The ten-year average temperature anomaly relative to the 1951-1980 mean. (Source NASA GISS)

Claim: We’ve had cold weather lately.

Fact: Climate science is not about weather, it is about average weather; and global climate is not about local climate, it is about climate averaged out over the entire Earth. Global warming means that the average global surface temperature is rising.

Nevertheless, whenever a particular region experiences a cold snap (incidentally, I am drafting this sentence on a relatively cold day), contrarians are quick to point to this as evidence against global warming. Recently they have been pointing to a cold spell in parts of North America and Eurasia. However, most of them fail to mention that this is part of the Arctic Oscillation (AO), which as of December was in a strong negative phase not seen for decades, moving heat to Arctic regions.

Similarly, Australian temperatures are affected by the El Niño Southern Oscillation (ENSO) — but you may not know that ENSO also causes variations in global surface temperatures. I’ll be talking about that in my next post.

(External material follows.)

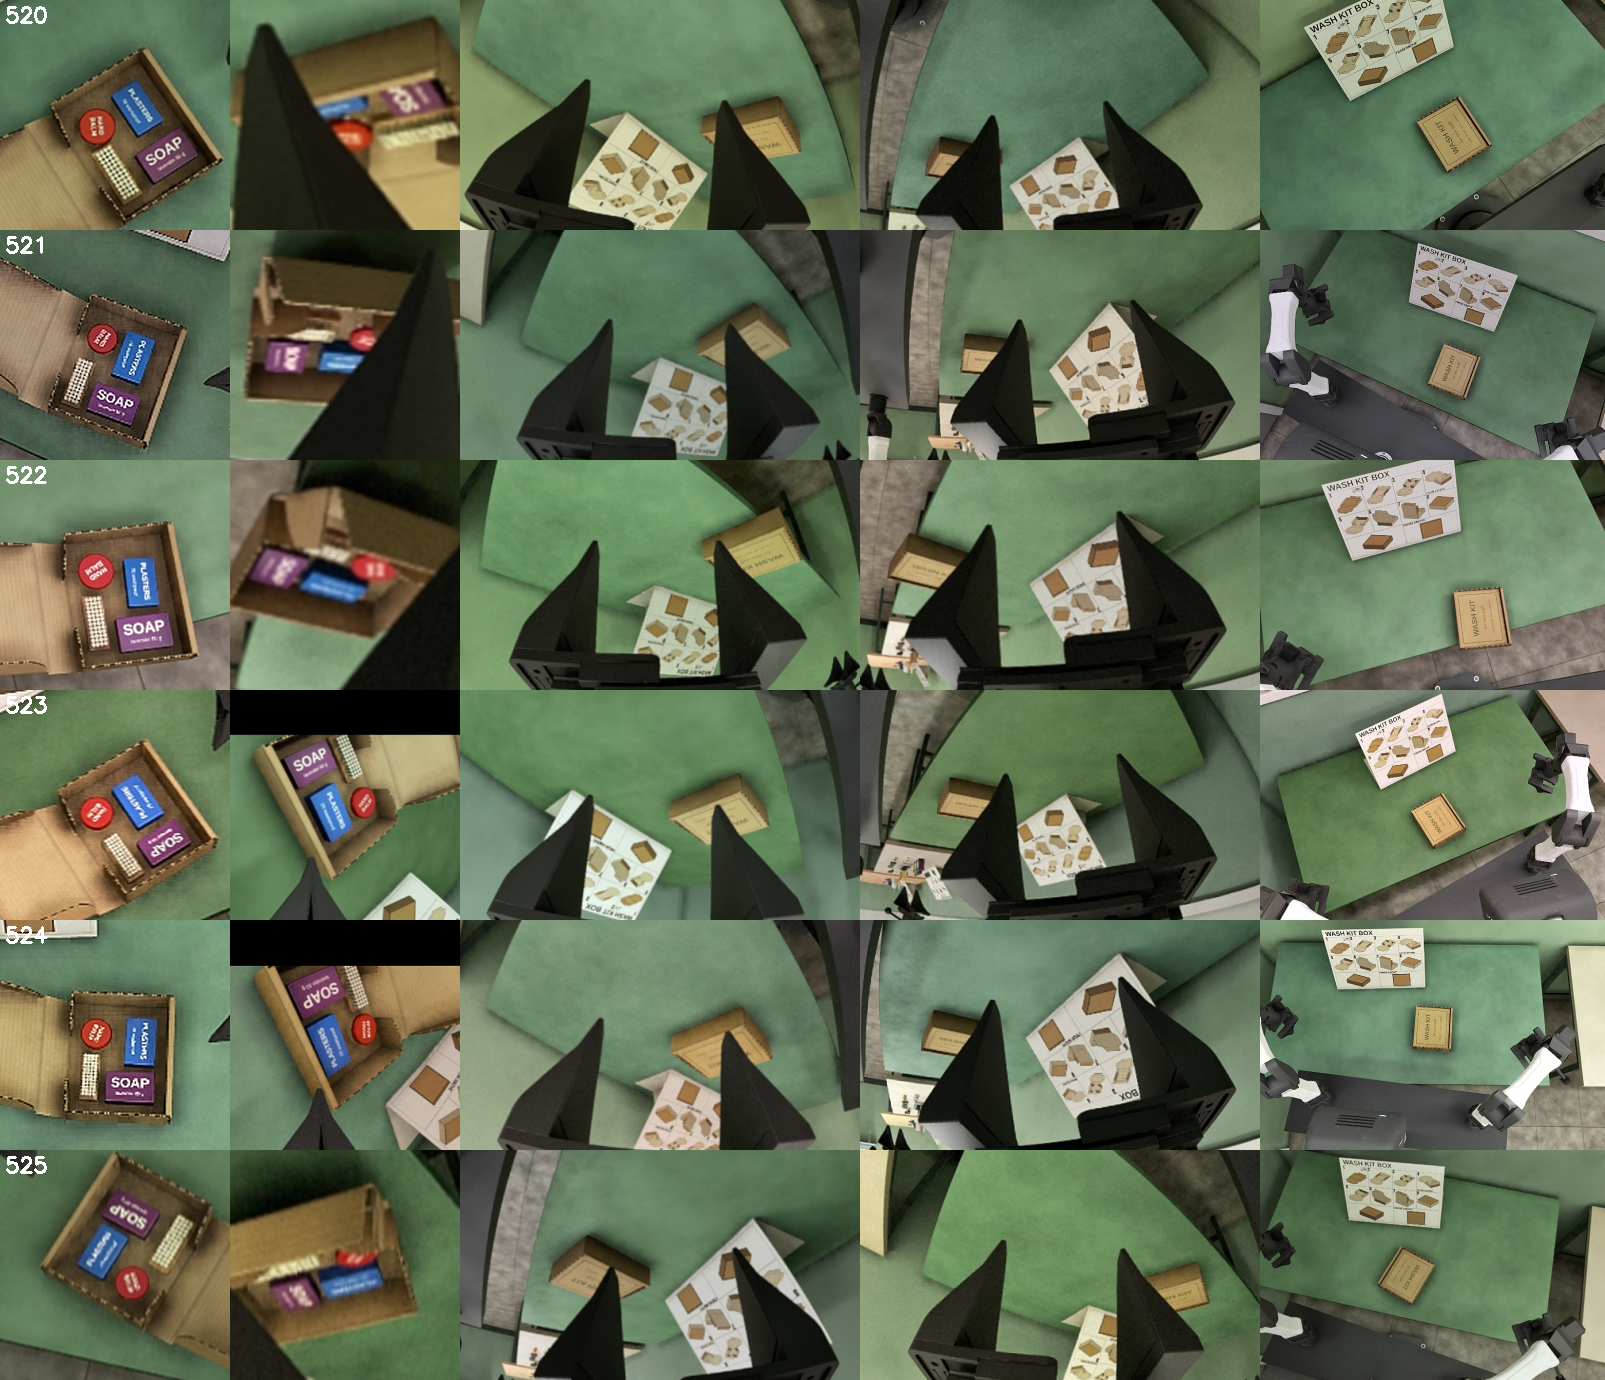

Also coming up in Part 2: Has global warming stopped? And how much have temperatures varied over the last millennium?

*All temperature statistics cited here, unless otherwise stated, I have taken from the National Climatic Data Center (NCDC) record.

Update 16 February 2010: The Arctic Oscillation, after returning to a neutral phase in mid-January, is strongly negative again in mid-February – so expect more reports of cold weather in the Northern Hemisphere!

Update 9 March 2010: The Arctic Oscillation has again returned to neutral.

1 comment

    • Rob on 22 February 2010 at 14:39
    • Reply

    I like your idea of debunking “myths” & answering specific questions to generate debate, rather than just presenting an argument. Well done.